Gdyby prezentował ten CHris taką formę jak choćby z Gołotą to Adamek musiałby się jego bać,a dziś po 2 słabych ostatnich walkach to nikt nie wie naprawde na ile jest to ten stary Byrd!
A siła ciosu jest w boksie niestety bardzo ważną cechą-jedną z najważniejszych!
Pozdrawiam
Oczywiście to moje zdanie.
tak Calazge to top ale gdyby teraz spotkał się z RJJ sprzed 4-5 lat, zostałby bezlitośnie ośmieszony.
mercer
niby masz trochę racji, Tooney to w pewnym sensie fenomen z wagi bodajże średniej do półciężkiej , cruiser i HW i w każdej sukcesy. Jedna z najtwardszych szczek w historii boksu. Ale...ale pamiętam jak udzielił wywiadu jakieś 2 lata temu po 2 walce z Peterem, nawet jak na murzyna to był niesamowity bełkot, prawie nie mogłem odróżnić słów. Betonowa szczęka, ale za dużo jednak tych ciosów przyjął. Szacunek dla niego ale chyba z niego pociechy już nie będziemy mieć.
Piacho
bokser o tej psychice co Adamek nie boi się nikogo co nie znaczy w cale że nikogo nie będzie unikał. Zwłaszcza że Byrd nie miał nigdy mocnego uderzenia. Byrd zawsze był szybki ale Adamek przynajmniej od walki z Kangurem też jest szybki a teraz w wadze Cruiser jest bardzo szybki, uważam że w tej wadze jest pod tym względem na 2 miejscu zaraz po Cuunighamie, wszyscy widzieli że za bardzo mu nie ustępował szybkością. Maminsynek to jednak jest bardzo szybki pięściarz ale nie ma czy klepnąć. Nawet Byrd w formie z walki z Gołotą miałby problemy zwłaszcza że miał je (bo przegrał ) z nie tak szybkim Gołotą + lewy Adamka i dla mnie minimalnym faworytem byłby jednak Adamek choć nie lekceważyłbym Byrda.
Piacho
może i silny jest Ramirez ale Rosjanin mówił że dostawał na sparingach silniejsze ciosy i ustawał. PO za tym Aleksiejew to mięczak fakt że pod koniec pojedynku kiedy już się zmęczonym trochę ale po zaledwie 1 rundzie kiedy Argetyńczyk go przycisnął a ten się poddaje. Zostaje jeszcze kwestia doświadczenia w walkach na długie dystanse, Rosjanin go nie miał więc się zmęczył, Ramirez faktycznie mimo że cieki i cały czas szedł do przodu ale wygrał inna sprawa że poza parciem do przodu nie wiele było akcji gdy zajęte były ręce więc nie był zbytnio zmęczony. Po za tym nigdy nie uważałem Alesiejewa za dobrego technika bo jego technika w porównaniu do Byrda a zwłaszcza jego sprytu i akcji defensywnych to nie porozumienie. Przypominam chocny 1 pojedynek Tooney -Peter.
pozdrawiam
"tak Calazge to top ale gdyby teraz spotkał się z RJJ sprzed 4-5 lat, zostałby bezlitośnie ośmieszony."

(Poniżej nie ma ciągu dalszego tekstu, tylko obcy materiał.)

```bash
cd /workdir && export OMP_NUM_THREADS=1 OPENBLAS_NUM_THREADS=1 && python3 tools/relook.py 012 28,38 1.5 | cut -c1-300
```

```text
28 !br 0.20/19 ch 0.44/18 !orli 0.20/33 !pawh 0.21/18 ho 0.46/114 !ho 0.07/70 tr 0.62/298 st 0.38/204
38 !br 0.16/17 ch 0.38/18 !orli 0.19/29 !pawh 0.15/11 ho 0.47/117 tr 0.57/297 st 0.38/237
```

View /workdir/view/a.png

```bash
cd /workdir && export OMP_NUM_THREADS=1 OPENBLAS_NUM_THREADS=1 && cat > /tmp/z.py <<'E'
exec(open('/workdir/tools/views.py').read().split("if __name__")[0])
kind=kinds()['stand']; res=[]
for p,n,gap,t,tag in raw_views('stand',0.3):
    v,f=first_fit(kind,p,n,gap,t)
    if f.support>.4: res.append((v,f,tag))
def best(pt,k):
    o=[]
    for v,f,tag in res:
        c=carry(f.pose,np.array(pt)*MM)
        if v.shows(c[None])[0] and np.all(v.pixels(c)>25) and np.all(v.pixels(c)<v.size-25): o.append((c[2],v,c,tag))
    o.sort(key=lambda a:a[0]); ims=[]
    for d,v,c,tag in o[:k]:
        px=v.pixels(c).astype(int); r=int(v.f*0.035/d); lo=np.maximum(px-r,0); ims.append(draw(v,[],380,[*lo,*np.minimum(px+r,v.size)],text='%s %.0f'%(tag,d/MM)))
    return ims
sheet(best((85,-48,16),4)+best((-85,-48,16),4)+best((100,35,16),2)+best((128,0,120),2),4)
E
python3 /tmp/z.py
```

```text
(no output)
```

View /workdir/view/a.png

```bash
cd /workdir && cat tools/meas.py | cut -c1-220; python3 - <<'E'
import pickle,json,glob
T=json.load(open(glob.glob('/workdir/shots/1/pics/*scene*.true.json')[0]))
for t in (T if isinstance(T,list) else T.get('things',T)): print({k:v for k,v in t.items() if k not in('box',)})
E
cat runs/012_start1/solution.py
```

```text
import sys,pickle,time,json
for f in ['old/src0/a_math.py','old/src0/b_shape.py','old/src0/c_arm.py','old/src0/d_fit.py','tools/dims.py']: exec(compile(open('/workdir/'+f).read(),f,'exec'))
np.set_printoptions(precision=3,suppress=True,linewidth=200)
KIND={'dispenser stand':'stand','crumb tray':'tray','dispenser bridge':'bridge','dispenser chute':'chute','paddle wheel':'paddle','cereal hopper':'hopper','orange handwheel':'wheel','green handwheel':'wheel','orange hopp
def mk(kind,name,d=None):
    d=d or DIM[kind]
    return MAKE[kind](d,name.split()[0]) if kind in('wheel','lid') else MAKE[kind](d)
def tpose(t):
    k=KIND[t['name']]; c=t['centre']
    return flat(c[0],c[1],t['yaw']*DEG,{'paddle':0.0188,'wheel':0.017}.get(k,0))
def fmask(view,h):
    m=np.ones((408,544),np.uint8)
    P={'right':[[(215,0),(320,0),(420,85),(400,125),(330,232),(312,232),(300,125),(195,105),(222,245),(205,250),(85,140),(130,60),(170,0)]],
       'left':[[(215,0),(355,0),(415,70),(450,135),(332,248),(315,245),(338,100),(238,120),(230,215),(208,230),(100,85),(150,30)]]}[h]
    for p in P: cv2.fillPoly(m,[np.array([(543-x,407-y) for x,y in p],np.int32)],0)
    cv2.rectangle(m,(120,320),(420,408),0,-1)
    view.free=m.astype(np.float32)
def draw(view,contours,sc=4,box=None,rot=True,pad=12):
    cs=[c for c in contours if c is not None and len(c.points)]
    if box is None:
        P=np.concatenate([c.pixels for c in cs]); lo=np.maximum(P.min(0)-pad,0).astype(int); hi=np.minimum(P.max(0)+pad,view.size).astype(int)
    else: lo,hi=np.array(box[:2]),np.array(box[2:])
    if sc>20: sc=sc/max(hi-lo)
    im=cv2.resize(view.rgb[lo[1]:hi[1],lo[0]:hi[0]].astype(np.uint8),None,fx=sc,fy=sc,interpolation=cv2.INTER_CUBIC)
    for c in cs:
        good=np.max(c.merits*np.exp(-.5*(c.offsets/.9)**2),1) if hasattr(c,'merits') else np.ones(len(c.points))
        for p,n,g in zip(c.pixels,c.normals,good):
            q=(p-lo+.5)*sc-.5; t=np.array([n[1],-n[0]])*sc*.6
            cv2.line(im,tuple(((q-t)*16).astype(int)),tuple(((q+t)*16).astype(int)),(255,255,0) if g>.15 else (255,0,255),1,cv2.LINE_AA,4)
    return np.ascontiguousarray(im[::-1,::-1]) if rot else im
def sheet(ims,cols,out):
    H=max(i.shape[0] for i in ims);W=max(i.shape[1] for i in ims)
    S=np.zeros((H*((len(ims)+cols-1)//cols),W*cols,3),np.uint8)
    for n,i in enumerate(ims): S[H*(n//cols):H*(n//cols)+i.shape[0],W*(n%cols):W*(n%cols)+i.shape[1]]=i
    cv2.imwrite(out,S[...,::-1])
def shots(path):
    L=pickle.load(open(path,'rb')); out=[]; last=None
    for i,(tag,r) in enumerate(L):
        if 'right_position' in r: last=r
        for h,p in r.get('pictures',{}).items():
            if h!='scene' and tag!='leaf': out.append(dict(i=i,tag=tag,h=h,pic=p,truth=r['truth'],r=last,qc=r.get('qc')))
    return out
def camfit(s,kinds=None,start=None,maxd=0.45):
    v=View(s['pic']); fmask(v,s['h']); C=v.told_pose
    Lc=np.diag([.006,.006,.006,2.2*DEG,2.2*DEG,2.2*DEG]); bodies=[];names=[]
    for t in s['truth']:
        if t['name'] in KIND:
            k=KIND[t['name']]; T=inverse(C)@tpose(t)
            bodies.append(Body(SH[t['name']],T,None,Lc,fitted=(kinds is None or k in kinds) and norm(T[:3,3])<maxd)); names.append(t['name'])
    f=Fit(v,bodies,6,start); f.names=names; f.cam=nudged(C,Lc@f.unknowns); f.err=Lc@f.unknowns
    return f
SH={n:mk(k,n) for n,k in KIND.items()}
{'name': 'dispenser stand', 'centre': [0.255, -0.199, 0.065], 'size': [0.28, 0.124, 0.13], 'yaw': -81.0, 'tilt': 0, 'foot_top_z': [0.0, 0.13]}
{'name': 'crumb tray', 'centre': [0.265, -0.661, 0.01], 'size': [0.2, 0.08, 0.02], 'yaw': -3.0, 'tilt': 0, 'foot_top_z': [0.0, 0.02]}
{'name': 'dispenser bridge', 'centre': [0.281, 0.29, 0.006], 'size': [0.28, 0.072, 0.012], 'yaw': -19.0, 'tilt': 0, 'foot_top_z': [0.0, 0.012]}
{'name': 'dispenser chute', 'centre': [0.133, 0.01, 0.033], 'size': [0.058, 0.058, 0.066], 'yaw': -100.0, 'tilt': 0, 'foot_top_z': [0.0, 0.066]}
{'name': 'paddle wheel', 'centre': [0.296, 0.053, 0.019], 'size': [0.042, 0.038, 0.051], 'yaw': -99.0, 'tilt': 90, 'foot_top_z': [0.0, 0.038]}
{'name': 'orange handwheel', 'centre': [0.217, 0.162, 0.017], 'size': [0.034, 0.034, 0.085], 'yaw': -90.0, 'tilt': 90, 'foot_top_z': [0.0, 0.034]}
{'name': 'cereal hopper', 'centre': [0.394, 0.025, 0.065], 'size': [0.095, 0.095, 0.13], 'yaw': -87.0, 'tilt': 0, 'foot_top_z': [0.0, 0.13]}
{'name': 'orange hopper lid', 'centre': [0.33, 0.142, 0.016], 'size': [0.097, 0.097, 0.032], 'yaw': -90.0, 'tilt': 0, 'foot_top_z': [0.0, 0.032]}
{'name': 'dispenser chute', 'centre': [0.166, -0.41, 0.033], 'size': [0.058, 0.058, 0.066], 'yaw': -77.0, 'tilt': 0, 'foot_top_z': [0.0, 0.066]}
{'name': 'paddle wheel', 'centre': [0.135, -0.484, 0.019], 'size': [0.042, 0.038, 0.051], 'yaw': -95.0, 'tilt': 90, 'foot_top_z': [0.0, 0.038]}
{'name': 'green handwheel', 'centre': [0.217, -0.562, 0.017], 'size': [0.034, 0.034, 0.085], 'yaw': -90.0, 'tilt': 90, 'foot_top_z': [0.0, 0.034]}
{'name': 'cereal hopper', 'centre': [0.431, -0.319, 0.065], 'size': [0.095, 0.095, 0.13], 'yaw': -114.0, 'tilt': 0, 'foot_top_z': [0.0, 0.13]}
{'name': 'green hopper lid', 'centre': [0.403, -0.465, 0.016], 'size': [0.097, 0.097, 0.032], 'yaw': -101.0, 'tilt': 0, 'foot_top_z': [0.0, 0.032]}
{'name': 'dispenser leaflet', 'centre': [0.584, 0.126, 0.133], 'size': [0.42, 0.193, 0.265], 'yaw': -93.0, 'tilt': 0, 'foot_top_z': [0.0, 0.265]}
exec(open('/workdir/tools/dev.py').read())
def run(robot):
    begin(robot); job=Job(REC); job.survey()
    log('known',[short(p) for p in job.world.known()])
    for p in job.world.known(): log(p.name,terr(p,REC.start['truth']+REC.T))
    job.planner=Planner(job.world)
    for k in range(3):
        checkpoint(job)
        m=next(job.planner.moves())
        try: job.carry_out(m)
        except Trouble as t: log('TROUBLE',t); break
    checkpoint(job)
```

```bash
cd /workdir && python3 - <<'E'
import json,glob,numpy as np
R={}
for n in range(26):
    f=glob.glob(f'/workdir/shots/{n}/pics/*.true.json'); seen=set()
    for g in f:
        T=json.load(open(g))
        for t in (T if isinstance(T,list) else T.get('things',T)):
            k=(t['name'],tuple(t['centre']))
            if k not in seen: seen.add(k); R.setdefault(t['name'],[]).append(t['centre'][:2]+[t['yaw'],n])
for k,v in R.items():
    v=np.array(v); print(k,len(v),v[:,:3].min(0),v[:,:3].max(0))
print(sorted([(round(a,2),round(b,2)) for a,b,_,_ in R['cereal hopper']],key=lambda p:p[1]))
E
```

Z tym się zgodze ale wiesz wszystko przemija kazdy sportowiec nawet ten najwibitniejszy kiedyś musi ustąpić niekoniecznie lepszemu talentowi ale młodszemu z wiekszym zapasem energi sportowcowi. RRJ zapisal sie mocno na kartach histori jego czas przeminoł tak jak kazdego i koniec tak samo z Byrdem i kazdym innym oldbojem Tuney itd. Nie długo Vitali zostane tez wpiernicz od jakiegoś młodego cięzkiego taka kolej rzeczy.